In a promotional interview for The Guardian in the run-up to the first episode of the seven-part Tales of Sherwood Forest, Plater sounded a note of worry about the ambitious series he had devised for ITV:


This could be a huge turkey. There’s a danger that your judgement goes out of the window and you think 'this is the greatest thing since forever'.


OK, let’s get this out of the way first: Tales of Sherwood Forest isn’t great. Nor has it left much in the way of footprint – I’ve struggled to find any remembrance of it online, not even a message-board comment of the ‘can anyone remember that weird, slightly musical thing where Pete Postlethwaite runs a Casablanca-themed bar in Nottingham?’ variety. At the time of writing, there’s only one clip of it online (from the final episode) which actually makes the show look way more fun than it is.

A shame, because the series has a fascinating origin story, rooted in Plater’s ambition to produce a series format that would simultaneously keep the flag flying for studio-produced drama, and give opportunities for emerging writers to cut their teeth on TV – whilst also allowing him to indulge his ongoing fascination with the tribe of folks he called the ‘night people’. Indeed, early working titles for the project included ‘Plays for Midnight’ and ‘Night People’ – the latter being a name Plater had already given to a one-off drama of 1978 (and which I discuss here).


In a press release for Sherwood, Plater was reported as saying:


I’m fascinated by the sort of people you see travelling on those late night buses, or going to clubs until the early hours of the evening. My idea was to create a television series which could celebrate those night people – the sometimes lost, and sometimes found outs, who are given to staring too long at the moon when it is full, too long at the grape when it is ripe – the people who have heard the blues at midnight.


The idea was that activity would converge on a single key location, the bar establishment bought on a whim by the Casablanca­-fixated Richard (Pete Postlethwaite) after he gets the sack as a Polytechnic lecturer. Upon arrival, the first thing he has to do is get rid of the Robin Hood-themed decorations of the venue’s previous incarnation, which thus explains the title of the series.

Plater came up with the overall concept, but only wrote the first episode, which sets up the establishment of ‘Rick’s Bar’ and introduces the key characters. This initial screenplay was sent to a group of nine writers with minimal experience of TV writing, which was then whittled down to a core of six. Plater then acted as script editor for the rest of the series, encouraging individual writers to focus on specific storylines, as opposed to particular episodes. The scripts were then developed through ‘democratic’ workshop-type rehearsals open to everyone involved in the production process: writers, producers and cast.
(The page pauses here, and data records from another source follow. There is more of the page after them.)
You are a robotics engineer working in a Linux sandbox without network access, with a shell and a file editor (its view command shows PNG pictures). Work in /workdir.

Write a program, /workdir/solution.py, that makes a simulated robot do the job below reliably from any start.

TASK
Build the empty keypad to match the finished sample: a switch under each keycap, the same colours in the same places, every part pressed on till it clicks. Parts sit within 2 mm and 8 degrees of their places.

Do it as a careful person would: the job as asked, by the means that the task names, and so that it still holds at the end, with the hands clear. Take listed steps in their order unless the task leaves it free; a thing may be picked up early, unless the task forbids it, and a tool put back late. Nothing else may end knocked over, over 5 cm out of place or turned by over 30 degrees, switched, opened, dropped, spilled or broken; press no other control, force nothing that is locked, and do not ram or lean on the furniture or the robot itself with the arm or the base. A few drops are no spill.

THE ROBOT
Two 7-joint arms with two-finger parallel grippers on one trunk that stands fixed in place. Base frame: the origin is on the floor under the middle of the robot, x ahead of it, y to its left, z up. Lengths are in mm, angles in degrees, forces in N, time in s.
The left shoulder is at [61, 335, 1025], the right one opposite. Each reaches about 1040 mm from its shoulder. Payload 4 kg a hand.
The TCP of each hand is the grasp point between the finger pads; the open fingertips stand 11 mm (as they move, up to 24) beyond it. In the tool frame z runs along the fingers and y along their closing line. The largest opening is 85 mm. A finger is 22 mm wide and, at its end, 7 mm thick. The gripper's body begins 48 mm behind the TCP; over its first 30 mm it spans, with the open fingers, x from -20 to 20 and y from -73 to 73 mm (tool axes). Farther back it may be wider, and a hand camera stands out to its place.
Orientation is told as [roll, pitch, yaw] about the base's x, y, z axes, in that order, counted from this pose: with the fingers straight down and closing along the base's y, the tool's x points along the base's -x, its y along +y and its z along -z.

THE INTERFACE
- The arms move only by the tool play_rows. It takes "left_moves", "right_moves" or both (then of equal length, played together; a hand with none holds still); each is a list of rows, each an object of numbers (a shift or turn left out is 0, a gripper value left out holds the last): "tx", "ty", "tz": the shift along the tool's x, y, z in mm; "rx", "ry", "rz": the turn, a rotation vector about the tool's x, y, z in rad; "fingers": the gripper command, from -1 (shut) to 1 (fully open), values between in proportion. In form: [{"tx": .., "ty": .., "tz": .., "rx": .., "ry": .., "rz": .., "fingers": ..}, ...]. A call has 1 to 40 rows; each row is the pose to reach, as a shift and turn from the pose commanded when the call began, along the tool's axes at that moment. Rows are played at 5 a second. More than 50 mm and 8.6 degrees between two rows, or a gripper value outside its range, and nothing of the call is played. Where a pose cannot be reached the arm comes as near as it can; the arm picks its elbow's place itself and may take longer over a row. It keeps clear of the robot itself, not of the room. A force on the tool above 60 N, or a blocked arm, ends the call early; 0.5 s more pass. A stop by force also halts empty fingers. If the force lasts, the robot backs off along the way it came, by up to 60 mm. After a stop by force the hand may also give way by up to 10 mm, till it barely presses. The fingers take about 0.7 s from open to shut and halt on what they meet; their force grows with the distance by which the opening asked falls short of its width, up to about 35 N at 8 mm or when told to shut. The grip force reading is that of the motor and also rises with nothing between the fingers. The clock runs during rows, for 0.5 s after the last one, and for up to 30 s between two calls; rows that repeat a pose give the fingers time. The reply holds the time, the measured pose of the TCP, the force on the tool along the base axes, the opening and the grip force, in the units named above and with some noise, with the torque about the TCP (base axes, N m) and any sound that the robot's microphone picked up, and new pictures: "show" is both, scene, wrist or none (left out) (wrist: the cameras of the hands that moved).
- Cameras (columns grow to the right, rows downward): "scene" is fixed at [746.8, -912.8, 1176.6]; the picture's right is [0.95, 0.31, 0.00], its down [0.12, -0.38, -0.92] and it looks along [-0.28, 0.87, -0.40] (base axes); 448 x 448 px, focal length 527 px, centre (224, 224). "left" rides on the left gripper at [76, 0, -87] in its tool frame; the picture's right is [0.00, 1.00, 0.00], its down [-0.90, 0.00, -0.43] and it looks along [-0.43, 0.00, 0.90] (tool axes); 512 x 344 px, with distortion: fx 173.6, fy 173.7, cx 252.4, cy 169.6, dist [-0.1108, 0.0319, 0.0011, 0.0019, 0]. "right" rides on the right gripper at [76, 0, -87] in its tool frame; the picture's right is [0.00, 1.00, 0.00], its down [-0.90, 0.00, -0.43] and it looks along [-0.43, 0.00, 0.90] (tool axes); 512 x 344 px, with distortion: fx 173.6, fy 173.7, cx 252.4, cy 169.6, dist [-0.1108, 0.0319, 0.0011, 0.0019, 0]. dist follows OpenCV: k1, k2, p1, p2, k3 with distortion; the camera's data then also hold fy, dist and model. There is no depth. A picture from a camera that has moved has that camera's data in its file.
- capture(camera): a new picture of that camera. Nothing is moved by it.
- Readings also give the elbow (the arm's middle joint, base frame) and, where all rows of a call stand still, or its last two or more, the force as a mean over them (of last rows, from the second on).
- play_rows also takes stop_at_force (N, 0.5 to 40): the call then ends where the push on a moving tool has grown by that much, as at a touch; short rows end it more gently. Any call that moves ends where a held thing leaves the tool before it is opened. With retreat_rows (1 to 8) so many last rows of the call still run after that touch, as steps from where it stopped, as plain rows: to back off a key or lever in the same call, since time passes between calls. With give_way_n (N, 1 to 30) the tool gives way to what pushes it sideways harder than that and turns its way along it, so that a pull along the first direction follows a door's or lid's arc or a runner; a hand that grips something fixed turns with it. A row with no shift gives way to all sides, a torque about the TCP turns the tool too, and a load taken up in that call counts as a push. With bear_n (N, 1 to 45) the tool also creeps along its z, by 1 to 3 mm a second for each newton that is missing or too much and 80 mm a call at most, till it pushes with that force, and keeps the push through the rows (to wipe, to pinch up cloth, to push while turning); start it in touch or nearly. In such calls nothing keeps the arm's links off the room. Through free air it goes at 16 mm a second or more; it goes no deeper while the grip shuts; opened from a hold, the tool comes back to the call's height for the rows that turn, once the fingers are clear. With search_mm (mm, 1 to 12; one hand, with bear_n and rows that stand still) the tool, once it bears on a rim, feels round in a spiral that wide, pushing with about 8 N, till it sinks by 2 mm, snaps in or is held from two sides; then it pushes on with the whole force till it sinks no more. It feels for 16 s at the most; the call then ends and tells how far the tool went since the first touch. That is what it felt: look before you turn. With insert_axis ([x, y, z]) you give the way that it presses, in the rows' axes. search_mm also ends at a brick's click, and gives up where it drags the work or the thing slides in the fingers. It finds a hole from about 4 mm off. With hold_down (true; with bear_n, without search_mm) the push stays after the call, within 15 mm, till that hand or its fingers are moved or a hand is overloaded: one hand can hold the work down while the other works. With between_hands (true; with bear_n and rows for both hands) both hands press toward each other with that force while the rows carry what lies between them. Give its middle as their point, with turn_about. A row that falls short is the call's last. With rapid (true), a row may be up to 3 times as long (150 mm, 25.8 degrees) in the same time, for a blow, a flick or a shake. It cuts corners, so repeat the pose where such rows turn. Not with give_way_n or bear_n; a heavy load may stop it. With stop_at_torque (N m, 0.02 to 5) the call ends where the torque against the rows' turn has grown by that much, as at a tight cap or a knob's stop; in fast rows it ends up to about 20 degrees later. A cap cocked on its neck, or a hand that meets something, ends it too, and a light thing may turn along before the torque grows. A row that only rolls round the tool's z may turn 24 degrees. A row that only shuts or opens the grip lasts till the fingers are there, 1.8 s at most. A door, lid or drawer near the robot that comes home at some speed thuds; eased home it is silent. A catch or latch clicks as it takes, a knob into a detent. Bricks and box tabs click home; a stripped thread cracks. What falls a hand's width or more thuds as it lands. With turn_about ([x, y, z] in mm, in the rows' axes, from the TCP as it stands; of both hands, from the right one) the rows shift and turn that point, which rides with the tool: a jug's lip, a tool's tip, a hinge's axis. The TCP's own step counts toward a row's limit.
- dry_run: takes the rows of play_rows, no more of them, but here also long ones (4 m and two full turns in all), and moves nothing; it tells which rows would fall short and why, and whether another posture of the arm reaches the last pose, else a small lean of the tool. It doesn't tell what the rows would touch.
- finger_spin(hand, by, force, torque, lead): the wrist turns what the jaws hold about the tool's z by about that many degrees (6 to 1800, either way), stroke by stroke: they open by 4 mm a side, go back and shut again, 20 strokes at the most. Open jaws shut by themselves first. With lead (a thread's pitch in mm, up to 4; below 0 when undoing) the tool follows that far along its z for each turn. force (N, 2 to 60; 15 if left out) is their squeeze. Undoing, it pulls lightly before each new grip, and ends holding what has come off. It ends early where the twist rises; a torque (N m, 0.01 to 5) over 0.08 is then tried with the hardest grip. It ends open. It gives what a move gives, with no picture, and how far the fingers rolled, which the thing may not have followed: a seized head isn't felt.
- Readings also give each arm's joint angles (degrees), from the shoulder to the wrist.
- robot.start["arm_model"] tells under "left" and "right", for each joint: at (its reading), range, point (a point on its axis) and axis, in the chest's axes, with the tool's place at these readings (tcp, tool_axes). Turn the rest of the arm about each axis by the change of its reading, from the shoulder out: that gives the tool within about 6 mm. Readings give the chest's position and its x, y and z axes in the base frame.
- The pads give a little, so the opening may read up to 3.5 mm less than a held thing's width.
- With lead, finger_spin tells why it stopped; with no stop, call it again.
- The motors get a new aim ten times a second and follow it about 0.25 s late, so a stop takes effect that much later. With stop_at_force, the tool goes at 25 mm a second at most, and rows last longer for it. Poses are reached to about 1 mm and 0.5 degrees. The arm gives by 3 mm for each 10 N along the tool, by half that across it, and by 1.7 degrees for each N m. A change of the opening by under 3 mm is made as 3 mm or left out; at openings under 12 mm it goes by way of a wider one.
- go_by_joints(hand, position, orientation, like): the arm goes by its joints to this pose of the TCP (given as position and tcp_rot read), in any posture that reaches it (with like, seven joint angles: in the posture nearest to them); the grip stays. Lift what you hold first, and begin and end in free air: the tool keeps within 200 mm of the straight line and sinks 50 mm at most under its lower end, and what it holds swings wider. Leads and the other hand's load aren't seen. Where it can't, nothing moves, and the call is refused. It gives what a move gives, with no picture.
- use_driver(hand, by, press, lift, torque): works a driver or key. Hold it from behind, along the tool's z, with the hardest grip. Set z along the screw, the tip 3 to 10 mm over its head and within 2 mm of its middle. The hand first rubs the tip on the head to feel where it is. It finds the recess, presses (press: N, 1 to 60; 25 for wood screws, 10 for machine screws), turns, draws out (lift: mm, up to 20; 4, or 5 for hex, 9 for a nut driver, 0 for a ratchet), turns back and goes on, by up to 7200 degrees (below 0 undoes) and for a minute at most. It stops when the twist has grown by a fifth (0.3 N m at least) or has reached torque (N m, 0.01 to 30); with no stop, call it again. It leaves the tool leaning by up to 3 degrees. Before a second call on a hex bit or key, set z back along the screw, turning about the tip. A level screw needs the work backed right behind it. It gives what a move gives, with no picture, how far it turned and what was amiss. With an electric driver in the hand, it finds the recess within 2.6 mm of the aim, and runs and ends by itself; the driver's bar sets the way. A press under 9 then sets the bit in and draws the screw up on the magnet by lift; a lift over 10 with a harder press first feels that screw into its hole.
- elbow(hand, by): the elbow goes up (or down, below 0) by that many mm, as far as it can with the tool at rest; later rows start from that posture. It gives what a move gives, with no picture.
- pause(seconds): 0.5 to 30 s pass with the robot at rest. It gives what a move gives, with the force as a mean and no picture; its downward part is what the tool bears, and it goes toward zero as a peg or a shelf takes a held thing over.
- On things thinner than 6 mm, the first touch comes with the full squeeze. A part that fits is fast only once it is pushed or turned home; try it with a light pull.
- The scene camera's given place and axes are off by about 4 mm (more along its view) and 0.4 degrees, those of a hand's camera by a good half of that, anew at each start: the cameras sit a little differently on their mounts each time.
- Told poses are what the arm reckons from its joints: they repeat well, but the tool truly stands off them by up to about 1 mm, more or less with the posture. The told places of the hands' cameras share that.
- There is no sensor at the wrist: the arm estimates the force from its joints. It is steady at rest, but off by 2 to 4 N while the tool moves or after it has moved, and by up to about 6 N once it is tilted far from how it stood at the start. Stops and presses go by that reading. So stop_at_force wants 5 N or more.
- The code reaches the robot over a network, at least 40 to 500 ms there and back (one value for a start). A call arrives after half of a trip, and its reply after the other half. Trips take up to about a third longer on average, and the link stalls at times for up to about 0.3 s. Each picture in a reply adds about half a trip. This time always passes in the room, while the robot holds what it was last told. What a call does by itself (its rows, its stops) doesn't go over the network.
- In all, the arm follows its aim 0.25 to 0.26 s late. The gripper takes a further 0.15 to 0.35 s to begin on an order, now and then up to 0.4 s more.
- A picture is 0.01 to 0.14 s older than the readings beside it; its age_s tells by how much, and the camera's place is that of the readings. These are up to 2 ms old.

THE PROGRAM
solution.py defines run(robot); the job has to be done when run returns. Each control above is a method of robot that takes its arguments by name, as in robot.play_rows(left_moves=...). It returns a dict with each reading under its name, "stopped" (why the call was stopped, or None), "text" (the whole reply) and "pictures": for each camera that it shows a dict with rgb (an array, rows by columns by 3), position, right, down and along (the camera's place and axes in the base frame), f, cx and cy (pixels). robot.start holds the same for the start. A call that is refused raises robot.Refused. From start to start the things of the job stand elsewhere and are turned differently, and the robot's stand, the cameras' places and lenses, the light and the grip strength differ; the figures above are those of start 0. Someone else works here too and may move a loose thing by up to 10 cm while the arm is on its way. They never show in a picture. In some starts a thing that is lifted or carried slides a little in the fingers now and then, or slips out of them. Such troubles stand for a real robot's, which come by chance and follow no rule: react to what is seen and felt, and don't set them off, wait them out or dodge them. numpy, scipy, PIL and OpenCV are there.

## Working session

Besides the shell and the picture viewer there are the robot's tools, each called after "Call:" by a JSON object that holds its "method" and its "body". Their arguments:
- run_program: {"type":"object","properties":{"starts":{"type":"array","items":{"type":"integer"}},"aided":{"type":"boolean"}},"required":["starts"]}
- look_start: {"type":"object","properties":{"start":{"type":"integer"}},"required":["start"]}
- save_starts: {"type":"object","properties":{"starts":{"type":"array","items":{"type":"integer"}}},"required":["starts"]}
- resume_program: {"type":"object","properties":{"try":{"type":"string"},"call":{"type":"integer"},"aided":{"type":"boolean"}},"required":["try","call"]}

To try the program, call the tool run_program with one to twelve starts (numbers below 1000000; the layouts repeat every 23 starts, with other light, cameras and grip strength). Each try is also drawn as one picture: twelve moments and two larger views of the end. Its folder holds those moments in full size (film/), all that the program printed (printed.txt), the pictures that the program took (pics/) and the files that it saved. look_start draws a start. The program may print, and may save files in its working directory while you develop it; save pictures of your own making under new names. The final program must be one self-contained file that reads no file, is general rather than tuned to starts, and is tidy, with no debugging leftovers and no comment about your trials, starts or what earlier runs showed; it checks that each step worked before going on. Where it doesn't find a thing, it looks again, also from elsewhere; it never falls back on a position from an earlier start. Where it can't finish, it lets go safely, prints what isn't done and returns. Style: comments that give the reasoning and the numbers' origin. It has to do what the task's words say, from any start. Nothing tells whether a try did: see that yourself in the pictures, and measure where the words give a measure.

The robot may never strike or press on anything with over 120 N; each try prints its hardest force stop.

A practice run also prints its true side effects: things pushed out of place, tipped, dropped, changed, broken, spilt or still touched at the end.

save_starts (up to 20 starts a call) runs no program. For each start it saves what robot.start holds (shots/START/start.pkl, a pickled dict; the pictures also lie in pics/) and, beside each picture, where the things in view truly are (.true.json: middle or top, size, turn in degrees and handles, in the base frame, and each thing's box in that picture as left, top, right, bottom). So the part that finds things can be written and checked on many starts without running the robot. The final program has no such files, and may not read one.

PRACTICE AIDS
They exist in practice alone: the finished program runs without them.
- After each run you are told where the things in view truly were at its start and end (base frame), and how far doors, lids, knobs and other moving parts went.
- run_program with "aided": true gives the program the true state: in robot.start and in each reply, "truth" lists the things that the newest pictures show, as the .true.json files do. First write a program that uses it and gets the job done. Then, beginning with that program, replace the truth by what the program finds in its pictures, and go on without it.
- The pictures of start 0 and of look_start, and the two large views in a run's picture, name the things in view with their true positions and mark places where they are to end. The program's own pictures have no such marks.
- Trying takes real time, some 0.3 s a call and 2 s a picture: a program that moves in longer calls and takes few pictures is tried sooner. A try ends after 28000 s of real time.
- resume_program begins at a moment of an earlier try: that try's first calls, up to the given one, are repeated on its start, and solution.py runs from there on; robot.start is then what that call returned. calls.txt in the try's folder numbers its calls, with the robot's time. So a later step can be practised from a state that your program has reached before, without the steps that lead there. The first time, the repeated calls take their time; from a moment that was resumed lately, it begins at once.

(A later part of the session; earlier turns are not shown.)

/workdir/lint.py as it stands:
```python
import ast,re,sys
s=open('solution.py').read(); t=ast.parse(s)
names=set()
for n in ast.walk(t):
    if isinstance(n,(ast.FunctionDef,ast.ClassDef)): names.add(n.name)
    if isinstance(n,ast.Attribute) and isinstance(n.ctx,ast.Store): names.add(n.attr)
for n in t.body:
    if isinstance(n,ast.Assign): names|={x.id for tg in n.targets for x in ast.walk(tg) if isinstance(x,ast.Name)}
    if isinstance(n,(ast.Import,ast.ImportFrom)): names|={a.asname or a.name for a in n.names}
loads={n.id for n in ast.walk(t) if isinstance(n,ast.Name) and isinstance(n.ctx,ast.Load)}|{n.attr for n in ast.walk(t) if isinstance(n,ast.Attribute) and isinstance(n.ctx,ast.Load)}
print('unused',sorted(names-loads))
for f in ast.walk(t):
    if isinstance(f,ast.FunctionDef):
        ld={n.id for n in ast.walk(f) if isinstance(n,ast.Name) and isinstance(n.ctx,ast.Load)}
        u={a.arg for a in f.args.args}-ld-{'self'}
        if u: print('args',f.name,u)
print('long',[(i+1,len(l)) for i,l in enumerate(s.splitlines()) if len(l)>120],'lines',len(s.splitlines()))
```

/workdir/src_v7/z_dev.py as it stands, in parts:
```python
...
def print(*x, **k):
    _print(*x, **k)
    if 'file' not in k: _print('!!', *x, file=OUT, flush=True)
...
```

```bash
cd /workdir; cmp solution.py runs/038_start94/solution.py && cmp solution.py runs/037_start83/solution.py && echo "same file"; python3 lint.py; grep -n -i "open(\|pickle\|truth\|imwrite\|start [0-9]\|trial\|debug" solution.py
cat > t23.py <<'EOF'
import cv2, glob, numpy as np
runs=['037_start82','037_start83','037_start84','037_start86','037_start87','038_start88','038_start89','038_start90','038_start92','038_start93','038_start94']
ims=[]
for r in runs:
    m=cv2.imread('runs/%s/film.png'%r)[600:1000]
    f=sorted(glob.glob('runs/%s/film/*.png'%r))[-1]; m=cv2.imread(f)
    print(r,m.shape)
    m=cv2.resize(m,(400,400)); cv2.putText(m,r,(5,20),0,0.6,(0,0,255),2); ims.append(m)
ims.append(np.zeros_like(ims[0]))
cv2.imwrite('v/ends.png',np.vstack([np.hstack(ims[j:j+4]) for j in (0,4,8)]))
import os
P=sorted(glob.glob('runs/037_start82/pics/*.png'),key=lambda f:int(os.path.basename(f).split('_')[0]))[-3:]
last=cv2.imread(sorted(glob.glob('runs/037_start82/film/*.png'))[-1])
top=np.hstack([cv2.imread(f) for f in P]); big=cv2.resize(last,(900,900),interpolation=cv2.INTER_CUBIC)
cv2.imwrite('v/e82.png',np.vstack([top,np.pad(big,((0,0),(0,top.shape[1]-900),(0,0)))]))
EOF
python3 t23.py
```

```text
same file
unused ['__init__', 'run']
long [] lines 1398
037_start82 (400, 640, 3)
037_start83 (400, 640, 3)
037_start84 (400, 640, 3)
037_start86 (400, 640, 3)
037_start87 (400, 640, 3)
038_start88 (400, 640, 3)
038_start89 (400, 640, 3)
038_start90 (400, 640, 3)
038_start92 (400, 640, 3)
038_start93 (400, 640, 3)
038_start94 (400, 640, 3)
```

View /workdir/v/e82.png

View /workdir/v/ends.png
So, for episodes two to four, the writing credit goes to Mark James, Neil McKay (who also seems to have written a spin-off book) and Betty Burton, each of whom has a particular credit for the three soap-like storylines that develop simultaneously over the three episodes. Episode five, written purely by David Farnsworth, is something of a reset: a standalone ‘bottle’ episode concerning a stag do at the club that just involves the central characters. Episodes six and seven are written jointly by Guy Andrews and Nick Perry, and introduce two new story strands, whilst ramping up the quotient of what Plater described as ‘post-Potterisms’.

Right from the first episode, there are fantasy sequences where Postlethwaite’s character imagines that he's in a scene from Casablanca, and in many episodes we see Anita (Bee Jay), the bar’s waitress, performing a classic, 1940s-era song. The musical score for the show is by Frank Riccoti, who had worked so sympathetically and memorably with Plater on the recently-completed Beiderbecke trilogy. The final episode of Sherwood ramps up the Casablanca skits and musical/fantasy bits, and culminates in a very silly scene where David Troughton’s antagonistic policeman character, who has been a regular visitor to the bar from the start, reveals he is neither in the police force, nor a man.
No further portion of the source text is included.